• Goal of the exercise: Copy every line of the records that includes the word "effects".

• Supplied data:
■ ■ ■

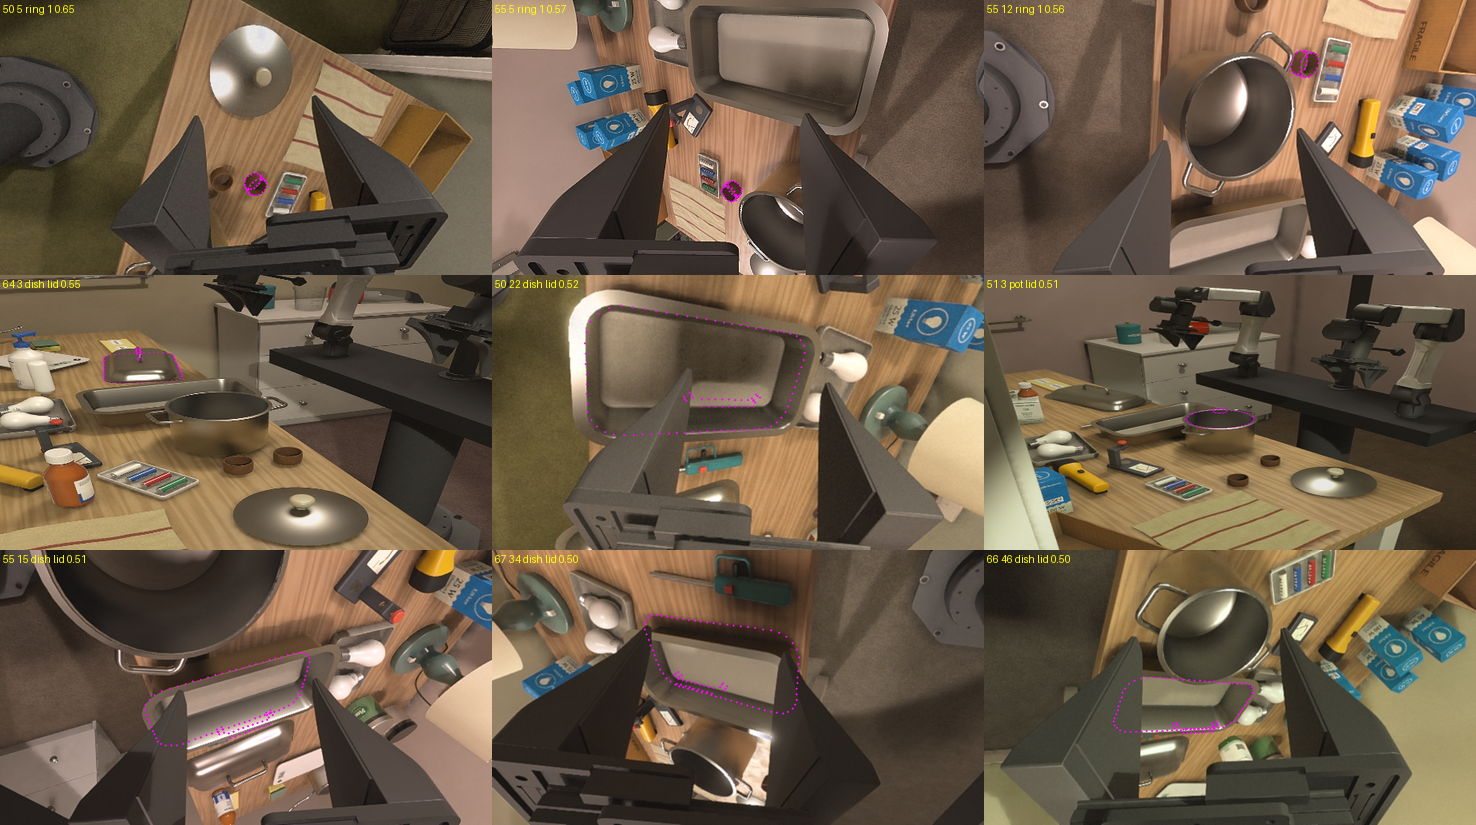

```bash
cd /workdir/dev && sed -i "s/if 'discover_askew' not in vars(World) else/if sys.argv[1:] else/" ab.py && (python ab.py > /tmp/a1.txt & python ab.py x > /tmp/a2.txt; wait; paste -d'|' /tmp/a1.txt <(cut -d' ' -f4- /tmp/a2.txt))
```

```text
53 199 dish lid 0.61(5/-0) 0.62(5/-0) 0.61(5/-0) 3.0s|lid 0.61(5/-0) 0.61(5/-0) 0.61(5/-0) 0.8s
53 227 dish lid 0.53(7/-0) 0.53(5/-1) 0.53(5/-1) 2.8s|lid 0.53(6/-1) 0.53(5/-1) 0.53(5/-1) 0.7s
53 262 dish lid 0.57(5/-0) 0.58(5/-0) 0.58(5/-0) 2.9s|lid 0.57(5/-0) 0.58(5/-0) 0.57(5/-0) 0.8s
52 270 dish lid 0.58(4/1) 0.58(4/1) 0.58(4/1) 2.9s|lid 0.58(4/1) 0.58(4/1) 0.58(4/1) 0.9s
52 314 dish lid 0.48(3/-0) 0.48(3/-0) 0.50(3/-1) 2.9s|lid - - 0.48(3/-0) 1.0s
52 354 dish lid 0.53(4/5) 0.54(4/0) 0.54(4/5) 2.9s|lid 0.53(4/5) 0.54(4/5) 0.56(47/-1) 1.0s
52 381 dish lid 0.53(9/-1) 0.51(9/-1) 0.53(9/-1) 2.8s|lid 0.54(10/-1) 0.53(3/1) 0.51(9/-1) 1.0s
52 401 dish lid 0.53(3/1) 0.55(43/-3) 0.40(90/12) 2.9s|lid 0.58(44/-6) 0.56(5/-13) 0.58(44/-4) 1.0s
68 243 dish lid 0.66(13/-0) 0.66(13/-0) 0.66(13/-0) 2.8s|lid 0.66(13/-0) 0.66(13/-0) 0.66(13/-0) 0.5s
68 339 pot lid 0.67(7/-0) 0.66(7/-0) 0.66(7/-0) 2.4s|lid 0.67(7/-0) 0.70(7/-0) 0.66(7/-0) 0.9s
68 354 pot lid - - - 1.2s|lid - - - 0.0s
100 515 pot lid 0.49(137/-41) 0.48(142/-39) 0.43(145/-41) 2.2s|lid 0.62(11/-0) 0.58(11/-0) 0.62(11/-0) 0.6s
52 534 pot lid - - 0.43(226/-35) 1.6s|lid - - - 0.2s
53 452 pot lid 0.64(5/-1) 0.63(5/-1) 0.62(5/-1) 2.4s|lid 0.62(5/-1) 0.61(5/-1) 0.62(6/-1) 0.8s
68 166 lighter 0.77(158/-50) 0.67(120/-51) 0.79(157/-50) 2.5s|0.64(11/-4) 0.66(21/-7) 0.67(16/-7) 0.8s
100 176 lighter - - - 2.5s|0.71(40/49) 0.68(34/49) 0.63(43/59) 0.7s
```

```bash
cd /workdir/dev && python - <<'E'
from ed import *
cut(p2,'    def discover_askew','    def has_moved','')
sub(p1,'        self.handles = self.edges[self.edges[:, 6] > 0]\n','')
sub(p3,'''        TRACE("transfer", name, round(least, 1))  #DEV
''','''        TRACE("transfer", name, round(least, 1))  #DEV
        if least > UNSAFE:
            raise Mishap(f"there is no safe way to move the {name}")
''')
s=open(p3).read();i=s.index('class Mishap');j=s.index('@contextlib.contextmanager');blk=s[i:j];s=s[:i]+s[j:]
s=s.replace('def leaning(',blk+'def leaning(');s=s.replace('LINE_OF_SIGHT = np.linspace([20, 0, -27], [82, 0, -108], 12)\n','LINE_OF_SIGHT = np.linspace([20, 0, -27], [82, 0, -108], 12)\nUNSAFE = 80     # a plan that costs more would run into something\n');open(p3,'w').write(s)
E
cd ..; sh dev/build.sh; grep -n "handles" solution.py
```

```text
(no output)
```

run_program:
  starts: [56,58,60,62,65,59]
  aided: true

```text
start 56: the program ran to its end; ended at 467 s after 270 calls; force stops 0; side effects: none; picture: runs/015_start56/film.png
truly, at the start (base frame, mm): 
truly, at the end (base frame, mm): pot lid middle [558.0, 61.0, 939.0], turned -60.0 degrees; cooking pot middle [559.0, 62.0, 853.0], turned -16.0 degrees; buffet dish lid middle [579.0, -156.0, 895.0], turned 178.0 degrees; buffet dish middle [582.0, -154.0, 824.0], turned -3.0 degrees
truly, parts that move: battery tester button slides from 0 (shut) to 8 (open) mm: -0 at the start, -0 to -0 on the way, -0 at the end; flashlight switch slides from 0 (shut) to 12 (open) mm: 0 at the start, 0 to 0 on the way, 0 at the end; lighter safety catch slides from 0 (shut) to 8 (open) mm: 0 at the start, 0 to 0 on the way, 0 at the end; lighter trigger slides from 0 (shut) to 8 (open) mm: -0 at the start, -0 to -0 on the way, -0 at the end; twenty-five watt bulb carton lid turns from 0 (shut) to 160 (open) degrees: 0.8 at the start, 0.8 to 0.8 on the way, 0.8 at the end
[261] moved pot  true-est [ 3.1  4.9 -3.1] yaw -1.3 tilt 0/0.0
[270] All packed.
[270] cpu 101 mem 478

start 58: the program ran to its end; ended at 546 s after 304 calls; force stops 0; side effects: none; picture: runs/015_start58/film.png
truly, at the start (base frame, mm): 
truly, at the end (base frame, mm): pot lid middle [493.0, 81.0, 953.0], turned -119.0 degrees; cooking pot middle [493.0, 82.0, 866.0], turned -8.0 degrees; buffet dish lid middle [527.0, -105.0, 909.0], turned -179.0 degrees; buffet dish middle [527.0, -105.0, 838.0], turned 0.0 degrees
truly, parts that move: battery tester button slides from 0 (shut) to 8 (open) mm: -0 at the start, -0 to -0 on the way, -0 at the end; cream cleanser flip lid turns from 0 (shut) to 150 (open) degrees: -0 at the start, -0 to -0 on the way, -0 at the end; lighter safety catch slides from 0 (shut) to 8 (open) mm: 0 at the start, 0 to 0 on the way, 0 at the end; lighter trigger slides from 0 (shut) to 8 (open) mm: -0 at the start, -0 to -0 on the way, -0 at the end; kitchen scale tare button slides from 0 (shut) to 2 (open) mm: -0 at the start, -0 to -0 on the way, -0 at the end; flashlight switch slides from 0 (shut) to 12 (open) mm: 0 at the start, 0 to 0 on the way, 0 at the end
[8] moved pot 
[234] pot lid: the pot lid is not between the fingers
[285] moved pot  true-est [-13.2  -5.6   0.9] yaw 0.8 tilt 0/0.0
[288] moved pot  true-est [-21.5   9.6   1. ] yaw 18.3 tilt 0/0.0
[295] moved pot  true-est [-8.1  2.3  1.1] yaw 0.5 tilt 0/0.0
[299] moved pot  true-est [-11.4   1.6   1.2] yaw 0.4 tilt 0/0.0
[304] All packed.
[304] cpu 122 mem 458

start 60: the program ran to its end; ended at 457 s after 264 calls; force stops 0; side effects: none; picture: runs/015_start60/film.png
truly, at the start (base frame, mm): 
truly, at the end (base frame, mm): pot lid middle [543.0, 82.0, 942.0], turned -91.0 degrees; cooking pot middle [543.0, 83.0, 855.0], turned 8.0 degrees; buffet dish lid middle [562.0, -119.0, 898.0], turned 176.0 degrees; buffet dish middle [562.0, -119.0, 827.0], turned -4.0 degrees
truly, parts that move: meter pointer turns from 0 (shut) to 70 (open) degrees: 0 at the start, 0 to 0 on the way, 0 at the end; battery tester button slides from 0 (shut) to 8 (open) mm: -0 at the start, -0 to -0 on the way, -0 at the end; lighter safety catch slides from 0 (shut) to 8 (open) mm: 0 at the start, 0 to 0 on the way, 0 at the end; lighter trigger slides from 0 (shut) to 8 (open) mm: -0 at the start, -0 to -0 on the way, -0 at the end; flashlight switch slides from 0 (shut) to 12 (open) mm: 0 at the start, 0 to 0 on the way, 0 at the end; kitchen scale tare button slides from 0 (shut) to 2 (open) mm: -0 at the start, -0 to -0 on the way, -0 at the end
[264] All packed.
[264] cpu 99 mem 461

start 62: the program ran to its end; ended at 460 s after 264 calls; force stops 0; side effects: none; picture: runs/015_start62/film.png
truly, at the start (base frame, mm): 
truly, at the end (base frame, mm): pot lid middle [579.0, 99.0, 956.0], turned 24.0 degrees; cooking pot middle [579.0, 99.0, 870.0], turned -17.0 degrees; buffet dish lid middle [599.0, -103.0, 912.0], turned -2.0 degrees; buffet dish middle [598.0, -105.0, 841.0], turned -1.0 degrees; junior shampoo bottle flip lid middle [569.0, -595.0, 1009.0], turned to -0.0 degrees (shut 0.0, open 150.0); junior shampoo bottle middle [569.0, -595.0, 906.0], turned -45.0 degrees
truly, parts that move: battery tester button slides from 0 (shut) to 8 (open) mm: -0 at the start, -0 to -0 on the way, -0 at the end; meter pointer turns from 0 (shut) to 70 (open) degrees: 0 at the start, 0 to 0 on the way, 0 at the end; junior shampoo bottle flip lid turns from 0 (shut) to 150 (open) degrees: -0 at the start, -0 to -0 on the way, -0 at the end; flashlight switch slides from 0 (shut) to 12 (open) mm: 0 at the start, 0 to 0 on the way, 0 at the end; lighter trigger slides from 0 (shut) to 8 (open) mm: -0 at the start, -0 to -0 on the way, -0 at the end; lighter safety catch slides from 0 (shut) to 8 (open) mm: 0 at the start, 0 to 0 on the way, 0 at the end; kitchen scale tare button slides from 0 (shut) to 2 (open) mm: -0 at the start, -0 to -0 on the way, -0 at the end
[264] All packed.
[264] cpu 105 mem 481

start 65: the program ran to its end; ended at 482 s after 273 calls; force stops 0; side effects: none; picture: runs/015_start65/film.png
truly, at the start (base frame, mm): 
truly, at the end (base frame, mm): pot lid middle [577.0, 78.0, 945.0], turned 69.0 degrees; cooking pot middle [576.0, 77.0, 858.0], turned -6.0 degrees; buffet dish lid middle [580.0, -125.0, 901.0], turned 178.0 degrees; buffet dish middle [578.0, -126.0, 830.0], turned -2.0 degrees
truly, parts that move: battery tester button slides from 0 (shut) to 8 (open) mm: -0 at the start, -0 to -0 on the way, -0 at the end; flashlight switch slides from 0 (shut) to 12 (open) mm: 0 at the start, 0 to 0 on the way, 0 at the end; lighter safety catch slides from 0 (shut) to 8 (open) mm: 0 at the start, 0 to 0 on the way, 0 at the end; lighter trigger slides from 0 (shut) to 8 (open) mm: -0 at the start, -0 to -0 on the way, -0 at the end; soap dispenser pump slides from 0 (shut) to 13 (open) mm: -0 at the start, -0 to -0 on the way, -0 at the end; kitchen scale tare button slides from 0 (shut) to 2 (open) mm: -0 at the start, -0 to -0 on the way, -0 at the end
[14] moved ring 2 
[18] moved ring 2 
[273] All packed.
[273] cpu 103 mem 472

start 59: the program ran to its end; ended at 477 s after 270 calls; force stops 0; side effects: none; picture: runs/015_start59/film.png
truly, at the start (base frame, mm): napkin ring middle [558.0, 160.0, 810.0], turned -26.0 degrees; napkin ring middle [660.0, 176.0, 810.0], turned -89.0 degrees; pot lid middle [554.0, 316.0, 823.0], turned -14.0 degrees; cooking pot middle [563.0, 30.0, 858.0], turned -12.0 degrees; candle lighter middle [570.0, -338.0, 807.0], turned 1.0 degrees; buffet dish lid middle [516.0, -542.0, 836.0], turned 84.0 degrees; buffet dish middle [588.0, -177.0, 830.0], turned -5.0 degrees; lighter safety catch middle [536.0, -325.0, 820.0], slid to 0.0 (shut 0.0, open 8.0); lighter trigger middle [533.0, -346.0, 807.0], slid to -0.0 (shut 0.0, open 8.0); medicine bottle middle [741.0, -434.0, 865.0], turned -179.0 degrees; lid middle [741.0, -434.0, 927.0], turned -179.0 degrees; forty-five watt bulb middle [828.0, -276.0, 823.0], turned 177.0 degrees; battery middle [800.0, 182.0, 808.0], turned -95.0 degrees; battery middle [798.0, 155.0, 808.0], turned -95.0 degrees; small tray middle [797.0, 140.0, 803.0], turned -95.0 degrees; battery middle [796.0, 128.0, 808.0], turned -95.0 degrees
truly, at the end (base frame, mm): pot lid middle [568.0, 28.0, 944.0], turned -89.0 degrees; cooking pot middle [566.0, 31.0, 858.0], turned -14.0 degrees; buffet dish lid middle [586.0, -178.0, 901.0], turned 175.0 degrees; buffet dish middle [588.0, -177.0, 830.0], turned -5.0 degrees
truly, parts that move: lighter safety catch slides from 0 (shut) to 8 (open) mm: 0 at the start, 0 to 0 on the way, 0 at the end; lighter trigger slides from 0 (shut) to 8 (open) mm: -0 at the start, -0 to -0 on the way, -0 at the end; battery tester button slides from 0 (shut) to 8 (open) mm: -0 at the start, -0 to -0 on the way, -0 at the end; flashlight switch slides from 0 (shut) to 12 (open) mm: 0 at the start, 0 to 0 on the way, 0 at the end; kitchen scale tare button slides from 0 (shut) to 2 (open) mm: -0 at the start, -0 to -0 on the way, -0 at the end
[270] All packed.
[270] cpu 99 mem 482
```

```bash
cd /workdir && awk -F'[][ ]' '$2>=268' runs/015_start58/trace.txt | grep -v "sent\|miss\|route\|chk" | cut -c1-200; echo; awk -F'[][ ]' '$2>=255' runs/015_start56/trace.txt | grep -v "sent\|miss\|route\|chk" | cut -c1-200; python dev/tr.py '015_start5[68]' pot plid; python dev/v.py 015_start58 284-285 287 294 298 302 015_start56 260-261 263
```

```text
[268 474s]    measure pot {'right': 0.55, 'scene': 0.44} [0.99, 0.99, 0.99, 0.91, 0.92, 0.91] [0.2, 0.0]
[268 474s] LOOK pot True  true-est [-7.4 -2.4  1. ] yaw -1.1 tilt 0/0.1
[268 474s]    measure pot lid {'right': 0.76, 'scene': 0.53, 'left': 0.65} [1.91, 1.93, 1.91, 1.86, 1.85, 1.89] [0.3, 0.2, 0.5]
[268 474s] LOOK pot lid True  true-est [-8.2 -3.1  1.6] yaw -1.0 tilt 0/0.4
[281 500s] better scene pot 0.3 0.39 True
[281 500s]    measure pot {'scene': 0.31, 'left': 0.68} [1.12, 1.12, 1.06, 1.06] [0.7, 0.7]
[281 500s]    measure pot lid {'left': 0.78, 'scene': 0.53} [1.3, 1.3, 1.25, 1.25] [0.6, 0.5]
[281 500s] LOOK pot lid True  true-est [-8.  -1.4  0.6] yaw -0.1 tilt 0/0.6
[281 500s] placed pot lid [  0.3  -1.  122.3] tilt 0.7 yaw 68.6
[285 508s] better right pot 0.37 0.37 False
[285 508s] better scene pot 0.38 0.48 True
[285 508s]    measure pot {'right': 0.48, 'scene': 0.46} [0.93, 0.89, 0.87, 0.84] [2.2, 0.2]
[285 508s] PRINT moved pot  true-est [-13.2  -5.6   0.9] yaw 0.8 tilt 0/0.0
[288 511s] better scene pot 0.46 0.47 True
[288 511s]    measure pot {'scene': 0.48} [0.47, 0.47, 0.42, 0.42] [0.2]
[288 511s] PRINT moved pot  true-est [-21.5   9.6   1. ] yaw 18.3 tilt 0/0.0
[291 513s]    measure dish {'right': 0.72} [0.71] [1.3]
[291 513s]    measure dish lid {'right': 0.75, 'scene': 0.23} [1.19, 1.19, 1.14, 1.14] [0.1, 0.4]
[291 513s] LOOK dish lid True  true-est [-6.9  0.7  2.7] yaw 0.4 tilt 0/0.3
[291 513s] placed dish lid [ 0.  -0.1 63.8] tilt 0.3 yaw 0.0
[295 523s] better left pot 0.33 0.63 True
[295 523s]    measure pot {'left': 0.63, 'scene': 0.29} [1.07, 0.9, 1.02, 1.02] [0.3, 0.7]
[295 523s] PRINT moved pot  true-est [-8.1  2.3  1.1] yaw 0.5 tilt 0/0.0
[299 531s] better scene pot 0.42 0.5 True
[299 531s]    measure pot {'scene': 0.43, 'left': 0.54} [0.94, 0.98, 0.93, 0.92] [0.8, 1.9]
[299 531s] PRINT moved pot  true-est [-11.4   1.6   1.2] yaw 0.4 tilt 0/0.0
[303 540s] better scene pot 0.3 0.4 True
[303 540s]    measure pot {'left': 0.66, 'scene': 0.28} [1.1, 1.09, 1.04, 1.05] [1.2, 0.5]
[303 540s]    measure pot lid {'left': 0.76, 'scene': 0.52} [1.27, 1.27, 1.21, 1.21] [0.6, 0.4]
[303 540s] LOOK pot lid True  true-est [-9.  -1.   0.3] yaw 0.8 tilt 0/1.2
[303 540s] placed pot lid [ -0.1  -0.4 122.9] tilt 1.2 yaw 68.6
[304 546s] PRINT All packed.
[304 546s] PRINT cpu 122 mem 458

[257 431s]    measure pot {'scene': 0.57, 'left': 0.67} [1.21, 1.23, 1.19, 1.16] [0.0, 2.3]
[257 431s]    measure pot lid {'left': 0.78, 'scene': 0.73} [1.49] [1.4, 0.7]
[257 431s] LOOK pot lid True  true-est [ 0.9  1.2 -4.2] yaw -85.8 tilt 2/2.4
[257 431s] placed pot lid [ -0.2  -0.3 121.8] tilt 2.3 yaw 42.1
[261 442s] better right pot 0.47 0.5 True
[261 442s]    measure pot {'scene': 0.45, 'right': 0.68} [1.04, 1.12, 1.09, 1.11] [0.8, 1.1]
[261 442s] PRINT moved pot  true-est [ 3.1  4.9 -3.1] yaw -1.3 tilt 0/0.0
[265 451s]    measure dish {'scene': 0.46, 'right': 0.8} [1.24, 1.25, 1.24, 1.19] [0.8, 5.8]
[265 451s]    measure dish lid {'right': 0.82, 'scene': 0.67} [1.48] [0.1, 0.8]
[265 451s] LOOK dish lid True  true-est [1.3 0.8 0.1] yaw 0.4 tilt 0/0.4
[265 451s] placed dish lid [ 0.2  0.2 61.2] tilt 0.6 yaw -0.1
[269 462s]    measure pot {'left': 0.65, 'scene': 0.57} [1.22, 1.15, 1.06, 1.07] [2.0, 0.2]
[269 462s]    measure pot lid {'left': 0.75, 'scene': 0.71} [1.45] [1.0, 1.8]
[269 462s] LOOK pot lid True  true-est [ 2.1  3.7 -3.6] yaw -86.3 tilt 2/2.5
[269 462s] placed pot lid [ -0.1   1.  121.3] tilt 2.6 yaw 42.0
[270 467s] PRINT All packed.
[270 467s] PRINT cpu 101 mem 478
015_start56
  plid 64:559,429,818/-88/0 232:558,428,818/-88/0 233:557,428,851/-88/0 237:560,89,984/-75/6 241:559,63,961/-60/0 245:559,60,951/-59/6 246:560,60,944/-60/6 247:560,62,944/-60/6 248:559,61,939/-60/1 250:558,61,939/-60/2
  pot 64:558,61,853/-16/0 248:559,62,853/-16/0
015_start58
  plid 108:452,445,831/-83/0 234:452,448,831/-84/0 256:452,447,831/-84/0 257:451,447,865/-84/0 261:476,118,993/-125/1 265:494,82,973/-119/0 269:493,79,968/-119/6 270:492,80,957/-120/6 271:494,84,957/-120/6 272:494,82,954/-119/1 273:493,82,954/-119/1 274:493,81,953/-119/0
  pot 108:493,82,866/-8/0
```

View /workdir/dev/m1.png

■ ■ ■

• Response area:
start 56: the program ran to its end; ended at 467 s after 270 calls; force stops 0; side effects: none; picture: runs/015_start56/film.png
start 58: the program ran to its end; ended at 546 s after 304 calls; force stops 0; side effects: none; picture: runs/015_start58/film.png
start 60: the program ran to its end; ended at 457 s after 264 calls; force stops 0; side effects: none; picture: runs/015_start60/film.png
start 62: the program ran to its end; ended at 460 s after 264 calls; force stops 0; side effects: none; picture: runs/015_start62/film.png
start 65: the program ran to its end; ended at 482 s after 273 calls; force stops 0; side effects: none; picture: runs/015_start65/film.png
start 59: the program ran to its end; ended at 477 s after 270 calls; force stops 0; side effects: none; picture: runs/015_start59/film.png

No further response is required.